Beyond The Clouds (Zee5): The camera pans the suffocating crowds with easy grace, embracing the bizarre bazaar of racketeering and low-living with a kind of sighing interjection that is the opposite of hopelessness. Admittedly cinematographer Anil Mehta does for Majid Majidi’s Mumbai what Subrata Mitra did to Satyajit Ray’s Pather Panchali. Without romanticizing the despair he shoots the frames with a beam of optimism. And Dhobi Ghat never looked more intriguing. There is a key scene of sexual violence silhouetted against the flapping white bedsheets spread out for drying. This would have looked laughably put on were it not for the director’s propensity to cut to the chase while chasing the drama of despair.
Silhouettes play an important part in bringing alive the dark mysterious tragedy of Mumbai’s underbelly. At one point Aamir brings home the womenfolk of the man who has ruined his sister’s life and watches them bond through a bedsheet put up as a temporary partition. In the shadows we see three feminine figures dancing laughing bonding.
All these metaphors suggesting love lyricism and empathy on the midst of crime and deception could have given the film an aura of heavy-handedness. Majidi Majidi uses the shrillest notes of storytelling to suggest the bathos of life and the sheer absurdity of seeking and miraculously finding compassion in a world denuded of simple kindness. The message of hope and humanism shines like a beacon of light in the charged electric screenplay written by Mehran Kashani where the drama of the damned is not an affectation but a way of life. Right away from the very first shot showing a run-down hoarding for a cellphone company, Mumbai’s heartbeat throbs life and breath into every moment that Majid Majidi’s narrative exhales over frames that seem to embrace life in all its inglorious colours.
In the very first sequence, we see our hero hopping off a car in a distance across the road.

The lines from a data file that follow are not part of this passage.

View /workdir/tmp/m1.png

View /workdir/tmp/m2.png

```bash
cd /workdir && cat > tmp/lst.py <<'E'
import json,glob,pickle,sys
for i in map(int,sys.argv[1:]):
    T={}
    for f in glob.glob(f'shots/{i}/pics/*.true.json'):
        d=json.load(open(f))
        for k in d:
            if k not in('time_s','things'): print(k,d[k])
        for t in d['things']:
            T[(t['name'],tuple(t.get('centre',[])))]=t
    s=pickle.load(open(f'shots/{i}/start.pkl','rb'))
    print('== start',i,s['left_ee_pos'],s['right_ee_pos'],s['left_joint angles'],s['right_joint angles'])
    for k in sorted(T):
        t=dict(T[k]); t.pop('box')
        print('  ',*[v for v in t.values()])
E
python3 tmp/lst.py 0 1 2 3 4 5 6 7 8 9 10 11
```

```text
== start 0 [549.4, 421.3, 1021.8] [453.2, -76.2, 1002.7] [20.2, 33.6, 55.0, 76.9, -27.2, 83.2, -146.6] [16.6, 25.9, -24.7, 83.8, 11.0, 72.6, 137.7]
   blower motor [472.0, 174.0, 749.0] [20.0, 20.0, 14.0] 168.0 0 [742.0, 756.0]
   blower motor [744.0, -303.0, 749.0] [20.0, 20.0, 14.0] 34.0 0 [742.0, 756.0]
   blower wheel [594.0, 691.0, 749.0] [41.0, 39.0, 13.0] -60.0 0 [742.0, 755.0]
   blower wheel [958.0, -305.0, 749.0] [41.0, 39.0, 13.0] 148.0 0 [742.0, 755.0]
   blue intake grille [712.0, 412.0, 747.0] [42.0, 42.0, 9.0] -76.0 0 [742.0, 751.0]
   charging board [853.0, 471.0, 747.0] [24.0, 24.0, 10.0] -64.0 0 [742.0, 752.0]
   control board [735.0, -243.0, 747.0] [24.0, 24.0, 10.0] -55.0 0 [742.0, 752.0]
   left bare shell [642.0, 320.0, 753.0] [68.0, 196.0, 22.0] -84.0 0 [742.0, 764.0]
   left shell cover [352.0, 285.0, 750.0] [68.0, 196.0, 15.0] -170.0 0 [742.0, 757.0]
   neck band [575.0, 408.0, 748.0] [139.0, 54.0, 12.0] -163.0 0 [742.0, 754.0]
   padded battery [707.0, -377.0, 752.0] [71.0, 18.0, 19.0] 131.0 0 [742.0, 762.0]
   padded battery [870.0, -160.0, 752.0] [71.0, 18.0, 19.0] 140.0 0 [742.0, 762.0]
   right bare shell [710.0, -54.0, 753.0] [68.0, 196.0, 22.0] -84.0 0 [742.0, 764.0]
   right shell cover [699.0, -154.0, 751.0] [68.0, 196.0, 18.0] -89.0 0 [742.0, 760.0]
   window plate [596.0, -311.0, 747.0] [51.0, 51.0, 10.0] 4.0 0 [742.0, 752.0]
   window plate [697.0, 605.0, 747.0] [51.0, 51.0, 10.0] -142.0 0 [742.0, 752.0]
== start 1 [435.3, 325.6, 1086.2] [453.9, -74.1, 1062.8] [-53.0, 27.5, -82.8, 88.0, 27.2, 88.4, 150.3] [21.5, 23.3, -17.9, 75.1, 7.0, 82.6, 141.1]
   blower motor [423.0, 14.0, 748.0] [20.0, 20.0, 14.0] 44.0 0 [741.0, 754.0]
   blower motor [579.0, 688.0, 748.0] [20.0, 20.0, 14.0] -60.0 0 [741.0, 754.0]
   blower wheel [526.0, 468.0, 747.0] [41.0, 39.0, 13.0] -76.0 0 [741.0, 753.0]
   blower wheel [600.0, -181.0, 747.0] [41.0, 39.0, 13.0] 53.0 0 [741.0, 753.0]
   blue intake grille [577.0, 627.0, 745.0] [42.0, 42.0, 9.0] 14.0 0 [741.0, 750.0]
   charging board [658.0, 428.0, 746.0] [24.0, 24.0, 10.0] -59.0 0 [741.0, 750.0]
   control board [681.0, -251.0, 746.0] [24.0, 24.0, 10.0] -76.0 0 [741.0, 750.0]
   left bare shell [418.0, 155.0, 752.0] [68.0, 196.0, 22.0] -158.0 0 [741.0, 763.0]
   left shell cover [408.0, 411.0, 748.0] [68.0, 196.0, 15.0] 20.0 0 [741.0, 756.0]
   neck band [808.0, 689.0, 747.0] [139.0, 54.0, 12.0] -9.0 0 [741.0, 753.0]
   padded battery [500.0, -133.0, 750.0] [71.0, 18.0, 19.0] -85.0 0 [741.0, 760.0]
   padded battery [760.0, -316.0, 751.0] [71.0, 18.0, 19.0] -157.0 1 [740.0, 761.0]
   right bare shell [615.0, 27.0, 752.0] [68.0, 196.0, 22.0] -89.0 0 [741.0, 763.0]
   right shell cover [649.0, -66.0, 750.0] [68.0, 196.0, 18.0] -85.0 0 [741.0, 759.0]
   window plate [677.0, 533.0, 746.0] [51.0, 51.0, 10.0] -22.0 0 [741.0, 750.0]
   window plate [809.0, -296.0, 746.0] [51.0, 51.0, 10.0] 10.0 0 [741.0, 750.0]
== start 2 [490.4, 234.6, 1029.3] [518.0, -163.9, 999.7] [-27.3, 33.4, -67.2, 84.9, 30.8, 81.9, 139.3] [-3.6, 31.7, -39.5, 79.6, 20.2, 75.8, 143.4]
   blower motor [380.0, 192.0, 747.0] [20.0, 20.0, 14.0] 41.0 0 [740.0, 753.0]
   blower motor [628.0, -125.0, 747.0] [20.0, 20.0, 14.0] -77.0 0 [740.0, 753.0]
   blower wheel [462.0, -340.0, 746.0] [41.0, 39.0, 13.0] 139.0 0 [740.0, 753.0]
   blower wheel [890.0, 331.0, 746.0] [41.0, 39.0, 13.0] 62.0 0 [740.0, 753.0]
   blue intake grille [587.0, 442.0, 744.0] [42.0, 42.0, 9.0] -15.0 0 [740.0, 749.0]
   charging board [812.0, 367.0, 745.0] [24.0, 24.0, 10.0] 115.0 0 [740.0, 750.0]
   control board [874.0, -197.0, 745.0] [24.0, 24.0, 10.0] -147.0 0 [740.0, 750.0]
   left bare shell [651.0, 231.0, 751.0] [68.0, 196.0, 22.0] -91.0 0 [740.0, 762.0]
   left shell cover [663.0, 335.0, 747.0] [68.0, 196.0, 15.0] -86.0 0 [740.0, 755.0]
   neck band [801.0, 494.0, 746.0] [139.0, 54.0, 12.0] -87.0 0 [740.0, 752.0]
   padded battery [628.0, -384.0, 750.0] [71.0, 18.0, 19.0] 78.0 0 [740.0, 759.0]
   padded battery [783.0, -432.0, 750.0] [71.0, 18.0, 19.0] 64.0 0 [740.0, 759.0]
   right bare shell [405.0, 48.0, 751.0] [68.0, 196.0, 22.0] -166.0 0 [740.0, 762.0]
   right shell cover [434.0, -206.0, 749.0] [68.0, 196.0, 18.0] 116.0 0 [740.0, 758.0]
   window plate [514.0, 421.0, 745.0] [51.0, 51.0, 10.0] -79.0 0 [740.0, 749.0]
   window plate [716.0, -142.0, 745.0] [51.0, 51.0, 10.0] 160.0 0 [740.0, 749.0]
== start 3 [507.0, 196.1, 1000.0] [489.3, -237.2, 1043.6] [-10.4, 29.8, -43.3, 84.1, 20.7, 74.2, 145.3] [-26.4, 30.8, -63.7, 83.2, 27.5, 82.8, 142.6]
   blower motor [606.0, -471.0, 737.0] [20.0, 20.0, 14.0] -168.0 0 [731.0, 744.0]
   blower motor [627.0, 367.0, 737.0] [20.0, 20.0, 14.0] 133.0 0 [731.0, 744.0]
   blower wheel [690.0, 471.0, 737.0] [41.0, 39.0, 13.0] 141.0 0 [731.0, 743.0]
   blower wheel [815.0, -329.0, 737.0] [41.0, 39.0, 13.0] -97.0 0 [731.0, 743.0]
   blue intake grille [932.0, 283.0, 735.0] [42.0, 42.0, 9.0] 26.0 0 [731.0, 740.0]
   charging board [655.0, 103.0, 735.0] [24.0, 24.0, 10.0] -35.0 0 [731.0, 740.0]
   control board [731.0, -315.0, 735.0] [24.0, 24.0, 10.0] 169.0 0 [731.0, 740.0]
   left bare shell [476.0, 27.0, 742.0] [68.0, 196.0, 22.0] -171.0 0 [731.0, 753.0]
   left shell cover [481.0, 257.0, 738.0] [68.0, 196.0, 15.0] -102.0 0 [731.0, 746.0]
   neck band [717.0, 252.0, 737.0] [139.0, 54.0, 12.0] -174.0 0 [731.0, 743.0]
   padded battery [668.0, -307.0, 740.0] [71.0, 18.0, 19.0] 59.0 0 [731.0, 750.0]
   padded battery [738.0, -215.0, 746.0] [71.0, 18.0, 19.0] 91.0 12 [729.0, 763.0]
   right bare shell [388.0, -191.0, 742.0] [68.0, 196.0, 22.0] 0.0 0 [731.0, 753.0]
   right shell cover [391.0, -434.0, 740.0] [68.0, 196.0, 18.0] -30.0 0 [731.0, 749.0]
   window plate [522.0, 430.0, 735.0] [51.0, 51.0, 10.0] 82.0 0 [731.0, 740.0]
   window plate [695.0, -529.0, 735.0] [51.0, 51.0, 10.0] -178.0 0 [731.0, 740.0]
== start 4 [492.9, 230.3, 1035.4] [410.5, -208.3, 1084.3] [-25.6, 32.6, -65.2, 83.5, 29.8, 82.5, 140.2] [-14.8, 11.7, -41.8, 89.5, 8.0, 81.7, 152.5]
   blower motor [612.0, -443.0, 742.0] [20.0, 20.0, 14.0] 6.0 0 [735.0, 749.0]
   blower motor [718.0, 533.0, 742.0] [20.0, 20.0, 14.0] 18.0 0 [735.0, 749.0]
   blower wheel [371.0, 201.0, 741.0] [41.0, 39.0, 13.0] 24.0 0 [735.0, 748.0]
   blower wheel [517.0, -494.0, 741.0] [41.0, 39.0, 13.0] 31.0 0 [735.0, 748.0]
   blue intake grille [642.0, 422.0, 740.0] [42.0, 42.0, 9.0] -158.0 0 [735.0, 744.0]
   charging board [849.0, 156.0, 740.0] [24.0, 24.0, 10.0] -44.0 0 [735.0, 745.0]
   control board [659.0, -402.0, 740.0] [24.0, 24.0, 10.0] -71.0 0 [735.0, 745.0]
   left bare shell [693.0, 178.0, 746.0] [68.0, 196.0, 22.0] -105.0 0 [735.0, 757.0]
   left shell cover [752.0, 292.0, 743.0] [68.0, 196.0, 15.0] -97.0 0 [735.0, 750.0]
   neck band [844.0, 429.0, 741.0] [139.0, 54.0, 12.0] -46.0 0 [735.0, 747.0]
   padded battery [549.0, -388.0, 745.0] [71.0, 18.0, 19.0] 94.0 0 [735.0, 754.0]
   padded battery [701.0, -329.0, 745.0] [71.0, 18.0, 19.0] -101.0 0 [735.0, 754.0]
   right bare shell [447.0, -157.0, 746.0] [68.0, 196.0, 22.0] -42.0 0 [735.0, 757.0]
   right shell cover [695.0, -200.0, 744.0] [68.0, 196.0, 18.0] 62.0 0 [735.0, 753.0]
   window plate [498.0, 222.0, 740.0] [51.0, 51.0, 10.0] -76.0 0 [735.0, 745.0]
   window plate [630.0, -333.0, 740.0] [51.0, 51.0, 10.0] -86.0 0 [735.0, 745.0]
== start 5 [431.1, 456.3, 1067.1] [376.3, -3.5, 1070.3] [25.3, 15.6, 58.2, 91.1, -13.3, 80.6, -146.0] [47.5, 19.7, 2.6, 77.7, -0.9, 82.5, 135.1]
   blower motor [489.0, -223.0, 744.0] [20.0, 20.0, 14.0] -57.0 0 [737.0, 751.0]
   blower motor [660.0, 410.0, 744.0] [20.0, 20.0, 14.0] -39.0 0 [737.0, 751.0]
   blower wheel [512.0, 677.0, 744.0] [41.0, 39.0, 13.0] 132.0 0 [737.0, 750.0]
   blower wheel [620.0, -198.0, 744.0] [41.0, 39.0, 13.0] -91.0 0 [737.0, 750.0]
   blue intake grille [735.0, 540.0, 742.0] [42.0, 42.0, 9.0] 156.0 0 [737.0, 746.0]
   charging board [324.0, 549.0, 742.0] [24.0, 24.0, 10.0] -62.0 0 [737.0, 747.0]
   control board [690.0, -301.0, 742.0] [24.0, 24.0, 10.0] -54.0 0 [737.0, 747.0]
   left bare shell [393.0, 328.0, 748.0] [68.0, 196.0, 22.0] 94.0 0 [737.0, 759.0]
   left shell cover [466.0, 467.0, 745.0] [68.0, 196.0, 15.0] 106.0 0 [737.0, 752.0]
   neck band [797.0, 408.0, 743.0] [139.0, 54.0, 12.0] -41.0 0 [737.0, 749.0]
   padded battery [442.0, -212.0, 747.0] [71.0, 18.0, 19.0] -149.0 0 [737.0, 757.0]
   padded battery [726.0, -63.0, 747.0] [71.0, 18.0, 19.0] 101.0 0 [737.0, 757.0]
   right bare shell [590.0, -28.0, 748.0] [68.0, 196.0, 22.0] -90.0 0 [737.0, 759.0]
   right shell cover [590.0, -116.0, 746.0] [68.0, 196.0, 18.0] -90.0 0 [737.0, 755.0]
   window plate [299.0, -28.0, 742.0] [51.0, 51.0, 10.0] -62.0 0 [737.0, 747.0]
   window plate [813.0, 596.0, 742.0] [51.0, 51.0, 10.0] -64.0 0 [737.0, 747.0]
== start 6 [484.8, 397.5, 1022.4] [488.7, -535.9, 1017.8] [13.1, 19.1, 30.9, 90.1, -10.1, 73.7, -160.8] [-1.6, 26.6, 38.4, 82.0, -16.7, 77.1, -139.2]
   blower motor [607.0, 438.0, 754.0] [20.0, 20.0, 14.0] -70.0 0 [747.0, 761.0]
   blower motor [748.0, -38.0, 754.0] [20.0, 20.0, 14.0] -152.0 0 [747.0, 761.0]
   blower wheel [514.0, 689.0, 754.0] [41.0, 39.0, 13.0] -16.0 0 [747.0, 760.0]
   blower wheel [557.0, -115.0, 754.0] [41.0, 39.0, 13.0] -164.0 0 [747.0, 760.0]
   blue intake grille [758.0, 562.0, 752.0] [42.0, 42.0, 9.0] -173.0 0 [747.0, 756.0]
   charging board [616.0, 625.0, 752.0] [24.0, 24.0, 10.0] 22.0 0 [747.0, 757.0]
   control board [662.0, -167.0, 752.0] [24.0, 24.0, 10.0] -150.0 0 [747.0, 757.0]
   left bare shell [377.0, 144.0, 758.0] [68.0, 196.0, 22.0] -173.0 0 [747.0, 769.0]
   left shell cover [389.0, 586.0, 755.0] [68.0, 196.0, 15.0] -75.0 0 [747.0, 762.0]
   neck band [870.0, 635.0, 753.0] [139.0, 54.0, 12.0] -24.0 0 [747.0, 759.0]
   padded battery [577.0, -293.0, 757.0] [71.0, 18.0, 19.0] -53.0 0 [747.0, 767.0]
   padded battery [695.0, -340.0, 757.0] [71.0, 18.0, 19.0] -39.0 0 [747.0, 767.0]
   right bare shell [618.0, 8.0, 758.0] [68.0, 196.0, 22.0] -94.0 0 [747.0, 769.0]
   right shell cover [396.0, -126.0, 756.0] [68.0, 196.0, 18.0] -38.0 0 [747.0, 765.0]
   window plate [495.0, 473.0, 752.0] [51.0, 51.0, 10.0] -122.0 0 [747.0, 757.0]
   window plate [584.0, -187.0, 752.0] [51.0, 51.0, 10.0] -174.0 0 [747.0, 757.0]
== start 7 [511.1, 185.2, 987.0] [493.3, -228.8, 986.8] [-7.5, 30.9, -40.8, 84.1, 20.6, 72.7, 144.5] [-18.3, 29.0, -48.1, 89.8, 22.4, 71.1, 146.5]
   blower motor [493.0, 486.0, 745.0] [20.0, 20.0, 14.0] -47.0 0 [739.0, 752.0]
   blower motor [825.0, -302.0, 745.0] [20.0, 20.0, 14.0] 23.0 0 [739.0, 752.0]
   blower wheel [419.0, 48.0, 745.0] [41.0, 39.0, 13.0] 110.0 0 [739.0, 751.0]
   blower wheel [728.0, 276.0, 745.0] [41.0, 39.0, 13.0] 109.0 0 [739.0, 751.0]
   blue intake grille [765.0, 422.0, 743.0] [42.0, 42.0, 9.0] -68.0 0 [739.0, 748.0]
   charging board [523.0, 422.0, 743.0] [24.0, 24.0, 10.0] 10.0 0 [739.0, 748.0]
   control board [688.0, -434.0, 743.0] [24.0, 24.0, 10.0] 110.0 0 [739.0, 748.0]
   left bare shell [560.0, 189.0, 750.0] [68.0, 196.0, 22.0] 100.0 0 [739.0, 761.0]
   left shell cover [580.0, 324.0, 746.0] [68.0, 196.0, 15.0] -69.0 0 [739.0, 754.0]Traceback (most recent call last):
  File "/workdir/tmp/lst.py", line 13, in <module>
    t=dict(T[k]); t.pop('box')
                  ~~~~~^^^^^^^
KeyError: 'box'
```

Aamir is not up to any good, he never will be. Or so we think. The quality of life bequeathed to Aamir and his elder sister Tara (Malavika Mohanan) is such that beauty, harmony, compassion and other luxuries of a desirable existence are hard to obtain. And yet , this is where the humanism of Majid Majidi’s cinema comes into voluptuous play. In spite of the abject seemingly irredeemable darkness, there is that spark of light igniting the soul.
The film moves through two different narrative zones after the protagonist, siblings, are separated by a crime. Aamir finds himself looking after and caring for the family of the very man (Gautam Ghose) who brought on a disaster in his life. In prison, Aamir’s sister Tara learns a lesson on two in humanism through her unexpected bonding with a little boy. I wish Malavika Mohanan playing the pivotal role of Tara had held back a bit. She tends to let go of her emotional mojo in almost every sequence, making her character seem more hysterical than it should be.
Gautam Ghose as the man who brings disaster on the protagonists brings to his complex dark role some shades of unexpected empathy. But let’s not beat around the bush. It is debutante Ishaan Khatter who stands tall in a film where life dwarfs even the bravest. Ishaan’s Aamir is impetuous volatile and self-destructive. The character’s redemptive journey is undertaken by the debutant actor with honesty and vigour that are unmatched by anything we’ve seen in a maiden performance.
Yes, a star is born. Ishan Khattar is undeniably the hope of tomorrow…or is it today? Director Majid Majidi places a hefty level of faith in Ishaan’s raw uncorrupted personality to bring out the ugliness of Mumbai’s underbelly.